Rochester City Court Judge Leticia Astacio has 11 days to respond to the New York State Court of Appeals in order to appeal the suspension handed down Wednesday. In this June 5, 2017 photos, Astacio arrives at the Hall of Justice in Rochester for a court appearance. (WHAM photo)

Rochester, N.Y. (WHAM) - Rochester City Court Judge Leticia Astacio has 11 days to respond to the New York State Court of Appeals in order to appeal the suspension handed down Wednesday.

But there is a reason she may not want to do so.

Astacio has been using a doctor's excuse to avoid showing up to work at the Hall of Justice in downtown Rochester. Since August 31, 2017, she has shown up for one full day of work - February 27, 2018. She has not shown up to work any of the other days.

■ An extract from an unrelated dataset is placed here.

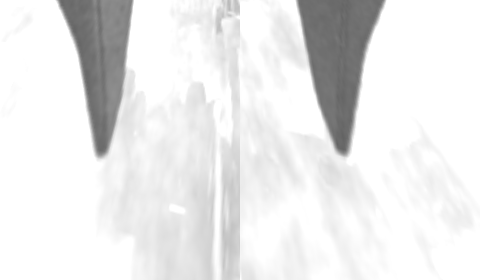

Now that Astacio has been suspended with pay, she will not need the excuse. She can stay home and be paid.

Robert Tembeckjian is the administrator and counsel with the Judicial Conduct Commission. While the Commission has investigative powers, it can only remove or sanction a judge after a disciplinary hearing - the equivalent of a non-jury trial.

"No judge can be removed without the full protection of the due process of the law," Tembeckjian said.

The proceeding has dragged on behind closed doors. It took a felony charge to get the attention of the New York Court of Appeals. That felony charge came April 2 when Astacio was accused of trying to buy a shotgun at Dick's Sporting Goods in violation of her probation.

"Whenever a judge is charged with a felony in New York the judge is subjected to be suspended," Tembeckjian said.

Yet the suspension is a legal step that, in reality, will not change Astacio's daily life - at least for now.

Astacio has not heard or tried a single case since February 2016 and has not been showing up to work at the Hall of Justice for other legal research work as ordered. The suspension eliminated the need for an excuse.

Her suspension with pay means she will continue to collect her $187,200 annual salary.

"The court has the option to suspend them with or without pay," Tembeckjian said.

When 13WHAM News asked about the criteria the New York State Court of Appeals uses to make the decision to suspend an official with or without pay, the court did not respond.

But beyond the suspension, the high court cannot remove Judge Astacio from office.

That decision goes back to the Judicial Conduct Commission - and will remain confidential until there is an outcome.

Since 1975, it has fired 169 judges. But only five have been suspended with pay.